Gratillonius had excused himself from sitting down—“I’m too restless”—so Apuleius courteously kept his own feet as the other man prowled. He had already had an account of the fight, heartily approved, softly offered sympathy at the way it ended. Today they both had work on hand.

“You’re right, we must move fast,” Apuleius said. “I can find three or four reliable agents; can you name one or two more? … Good. The captured galleys, I think we’d better resign ourselves to selling dirt cheap in Gesocribate.”

“No, I want to keep them,’ Gratillonius answered. “I’ve a notion they may come in useful.”

“Hm? Well, as you like. But leave them in some obscure place, a cove or stream or whatever, well away from here. We don’t want to be found in possession of them. Those few Scoti you took alive are less urgent, since they don’t speak Latin or Osismiic. I know a dealer who’ll take them on consignment. Don’t expect to get rich from that sale, either. The breed is considered too fierce for domestic service.”

“I wasn’t counting on much there,” Gratillonius said
impatiently. “What about the gold and silver, though? Coins, jewelry, plate. We found expensive cloth stuff too, and spices and wine and that sort of thing.”
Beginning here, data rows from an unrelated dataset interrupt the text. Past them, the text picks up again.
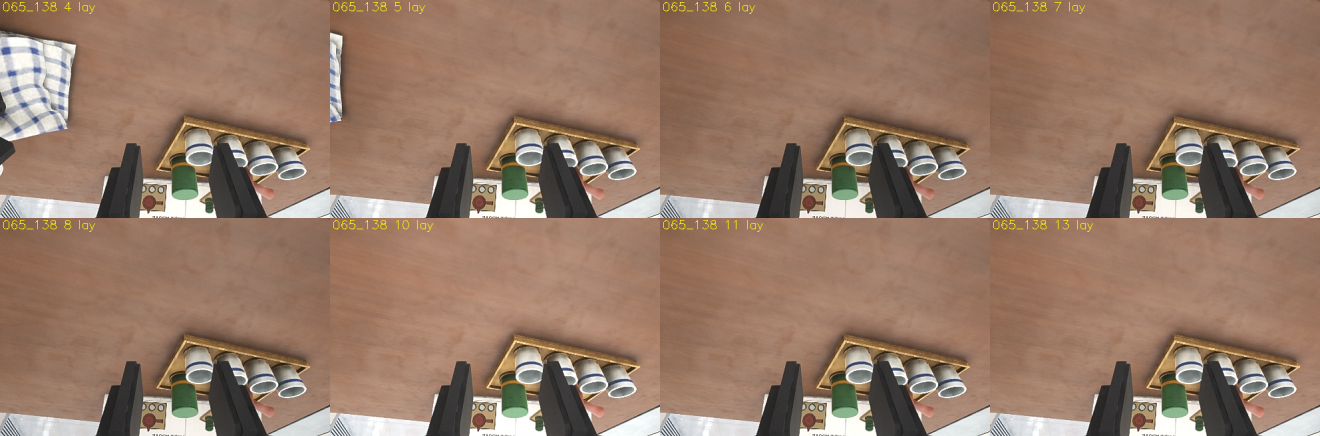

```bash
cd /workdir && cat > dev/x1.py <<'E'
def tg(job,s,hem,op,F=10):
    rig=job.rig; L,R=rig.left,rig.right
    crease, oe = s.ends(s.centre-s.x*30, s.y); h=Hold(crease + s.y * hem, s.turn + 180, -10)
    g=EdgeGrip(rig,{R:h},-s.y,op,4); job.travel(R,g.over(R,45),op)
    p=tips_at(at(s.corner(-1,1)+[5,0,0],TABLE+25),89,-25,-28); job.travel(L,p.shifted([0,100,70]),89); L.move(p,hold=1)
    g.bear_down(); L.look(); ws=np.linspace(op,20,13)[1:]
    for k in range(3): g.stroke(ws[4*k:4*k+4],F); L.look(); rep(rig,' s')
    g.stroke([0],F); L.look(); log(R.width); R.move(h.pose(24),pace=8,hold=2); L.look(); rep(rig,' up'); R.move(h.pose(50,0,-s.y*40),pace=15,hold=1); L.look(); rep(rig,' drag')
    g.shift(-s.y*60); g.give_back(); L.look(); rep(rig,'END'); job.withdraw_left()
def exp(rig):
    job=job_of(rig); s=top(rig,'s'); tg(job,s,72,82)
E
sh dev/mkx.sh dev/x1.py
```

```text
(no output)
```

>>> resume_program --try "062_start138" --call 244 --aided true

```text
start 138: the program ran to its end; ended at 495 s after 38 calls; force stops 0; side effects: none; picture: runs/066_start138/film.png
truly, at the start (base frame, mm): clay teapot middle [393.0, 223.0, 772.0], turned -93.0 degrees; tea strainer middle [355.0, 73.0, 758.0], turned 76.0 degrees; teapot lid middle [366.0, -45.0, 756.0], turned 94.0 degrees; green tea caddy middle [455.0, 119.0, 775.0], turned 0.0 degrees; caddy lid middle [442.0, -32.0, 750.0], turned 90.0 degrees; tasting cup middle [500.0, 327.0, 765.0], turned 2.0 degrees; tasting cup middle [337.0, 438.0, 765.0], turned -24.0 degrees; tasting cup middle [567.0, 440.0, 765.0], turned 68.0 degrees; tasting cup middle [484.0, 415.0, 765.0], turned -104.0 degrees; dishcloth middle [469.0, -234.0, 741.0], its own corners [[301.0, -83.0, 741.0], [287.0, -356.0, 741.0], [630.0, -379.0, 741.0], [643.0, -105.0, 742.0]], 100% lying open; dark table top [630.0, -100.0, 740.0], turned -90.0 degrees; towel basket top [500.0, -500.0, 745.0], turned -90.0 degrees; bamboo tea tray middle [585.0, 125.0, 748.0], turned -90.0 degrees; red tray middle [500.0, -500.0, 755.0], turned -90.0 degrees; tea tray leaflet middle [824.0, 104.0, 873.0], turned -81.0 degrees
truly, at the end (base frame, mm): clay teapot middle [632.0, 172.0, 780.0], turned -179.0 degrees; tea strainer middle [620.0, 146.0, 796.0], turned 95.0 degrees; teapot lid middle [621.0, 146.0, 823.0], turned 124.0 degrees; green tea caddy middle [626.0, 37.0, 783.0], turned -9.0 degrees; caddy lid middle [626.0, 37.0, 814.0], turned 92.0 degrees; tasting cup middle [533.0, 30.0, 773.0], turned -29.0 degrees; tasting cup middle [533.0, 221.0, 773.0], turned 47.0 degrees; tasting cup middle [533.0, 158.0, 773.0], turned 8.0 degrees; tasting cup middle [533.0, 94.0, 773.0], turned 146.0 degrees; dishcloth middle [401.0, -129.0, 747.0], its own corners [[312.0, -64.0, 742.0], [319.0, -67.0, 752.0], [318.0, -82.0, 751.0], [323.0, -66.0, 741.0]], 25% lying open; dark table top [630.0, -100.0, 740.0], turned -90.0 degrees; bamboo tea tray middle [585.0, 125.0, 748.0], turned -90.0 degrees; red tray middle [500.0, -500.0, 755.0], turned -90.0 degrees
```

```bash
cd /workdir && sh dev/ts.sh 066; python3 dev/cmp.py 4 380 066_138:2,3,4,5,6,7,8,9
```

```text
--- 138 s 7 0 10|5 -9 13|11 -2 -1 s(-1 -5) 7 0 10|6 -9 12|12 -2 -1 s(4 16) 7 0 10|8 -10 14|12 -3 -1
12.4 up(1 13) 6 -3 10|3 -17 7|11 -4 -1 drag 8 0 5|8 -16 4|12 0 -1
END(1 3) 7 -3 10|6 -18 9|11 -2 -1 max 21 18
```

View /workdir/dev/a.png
“It can be stowed in private places. We want to move it rather slowly, piecemeal, so as not to attract attention.”

“But damnation, we need the money! I’ve given the men or their heirs their parts.”

“I know. That’s all right, because it’s thinly spread among unnotable persons. If their lot suddenly betters a little, who’s to notice?”

“The Imperium has its
eyes.
Postal couriers, for instance.”

Apuleius stroked his chin and smiled, “Of course. But our local observers report first to me. Over the years, I’ve seen to it that their stations are filled by … trustworthy men. An elementary precaution, commonly taken.”